The Long View | Making rich musicians richer

Andrew Mellor
Thursday, November 10, 2022

While some classical artists are still driving übers and stacking shelves, we’re foisting more and more money upon their wealthiest colleagues

Image courtesy of the Birgit Nilsson Foundation
Image courtesy of the Birgit Nilsson Foundation

Stockholm is the only Scandinavian capital in which you feel the presence of a history more aristocratic than egalitarian. Pretty much uniquely among major Nordic cities, most of its active concert halls and opera houses are nineteenth-century palaces – gilded and plush. It feels like an appropriate setting for the doling out of Nobel Prizes.

Since 2009, Stockholm has had a new prize to give. The inaugural Birgit Nilsson Prize of a million dollars – now the largest gong in classical music – was awarded that year to Plácido Domingo. This October, the Prize was handed to Yo-Yo Ma at the Stockholm Concert Hall, and by no lesser a dignitary than the King of Sweden himself.

I had mixed feelings about the event. Yo-Yo Ma is perhaps the only individual I have met whose very aura and wisdom seemed to me almost super-human. World famous, he has an ability to put anyone at ease. His achievements are hard to overstate. He is the master of a complicated, disciplined art who has only ever seen that art as a transformative gift, especially for the lowliest of us. I had the privilege of attending a lecture he gave to a group of children in China in 2019, which taught me lessons I will draw on for the rest of my life. Ma is distinct in feeling his responsibility to all cultures including the popular, the local and the endangered. If anyone deserves a salutation, a speech, a statue, a standing ovation, Yo-Yo Ma does.

That said, I’m not sure he really needs a million dollars. Of course, he promises he won’t be spending it on blackjack and cigars. He’ll be spending it on good musical causes – new initiatives and the like. But perhaps he should entertain the thought of directing some of it towards good old-fashioned charity. Specifically, towards those classical musicians whose livelihood has never recovered from the havoc wreaked by the Covid pandemic.

It may be implicit in prizes like this that the money will be put to good use. But it’s only ever that – implicit. That was also apparent in Copenhagen just a few weeks before the Stockholm ceremony, when Pierre-Laurent Aimard was awarded the Sonning Prize, Denmark’s far more longstanding (but rather cheaper) award of a million kroner. That’s around £120,000. It was at the time of writing, anyway.

These honorary prizes keep coming, and inevitably to successful musicians who already command fees of thousands of pounds per appearance. To the naïve onlooker, it might look like the classical music establishment loves to move large quantities of cash around its higher echelons, with canapés and champagne thrown in for good measure.

Sure, it’s more complicated than that. It’s also out of everyone’s hands: Nilsson’s award is a legal stipulation of her last will and testament (she even chose Domingo as its first recipient). But if you’re an opera singer or instrumental player who trained for 10 years and now works in Tesco or quit the business altogether (and we all know individuals who have never come back) it must look just a touch ironic given the numbers involved. Ma could give $900,000 away and still have a hundred thousand left to spend on soft furnishings.

Plenty in Denmark, where I live, stick their oar in when it comes to who gets the Sonning Prize, whose laureates constitute a string of A-listers from Igor Stravinsky to Maris Jansons.
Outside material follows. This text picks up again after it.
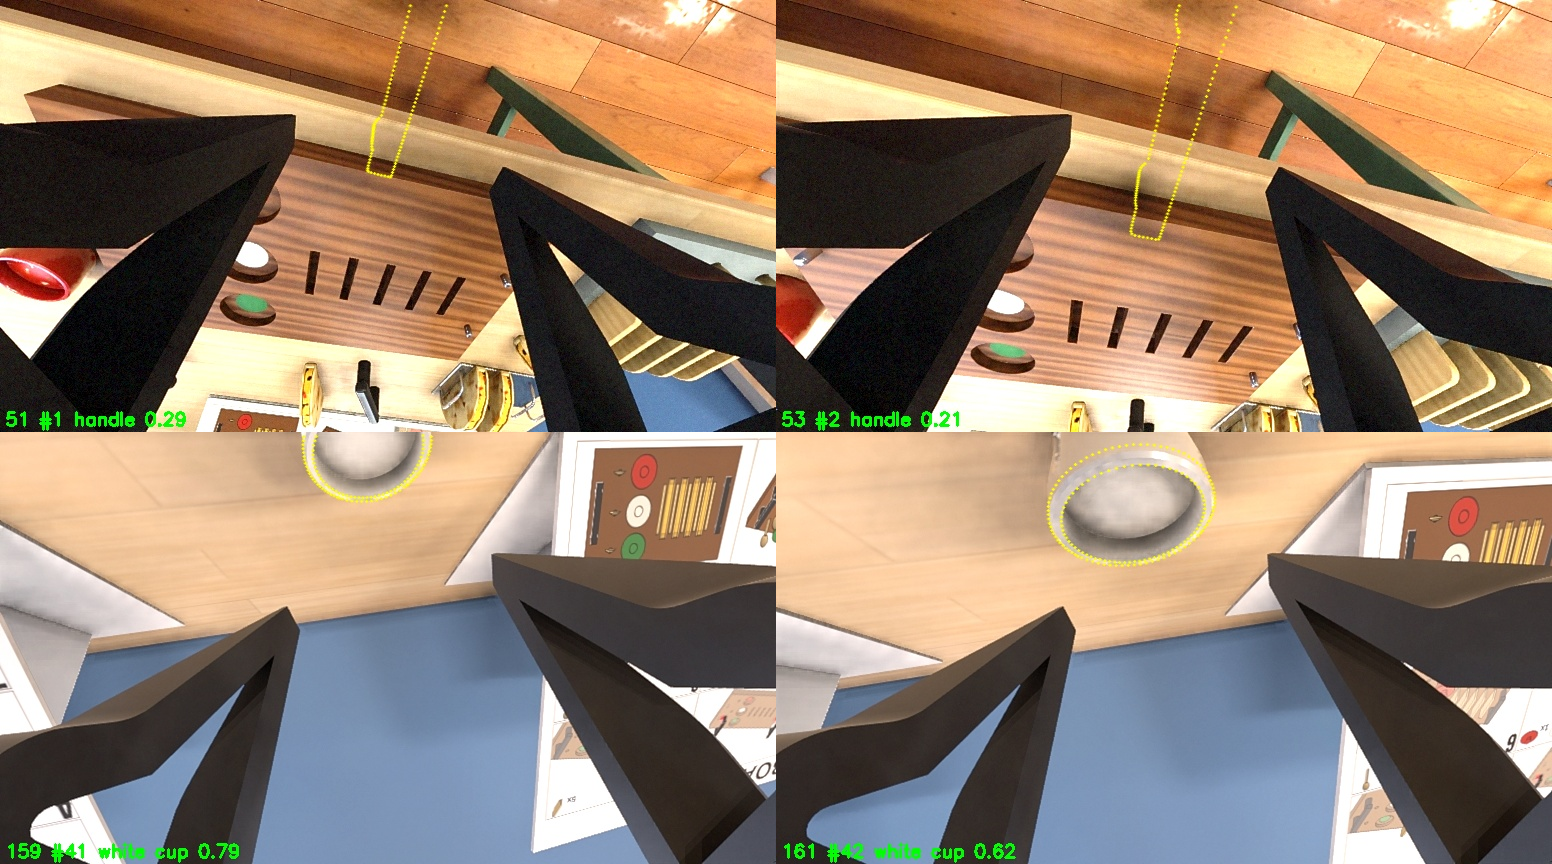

One year I joined the conversation and suggested it might go to the Royal Danish Orchestra, whose members had just agreed to take significant individual pay cuts to save colleagues from redundancy. As the world’s oldest orchestra and an ensemble with a unique sound culture, it certainly deserves the accolade.

There was a precedent set for this in the awarding of the 2014 Birgit Nilsson Prize to the Vienna Philharmonic. Thoroughly deserved that was too. The residual irony was that, of all the orchestras in the world, the Vienna Phil needed the money and the recognition least.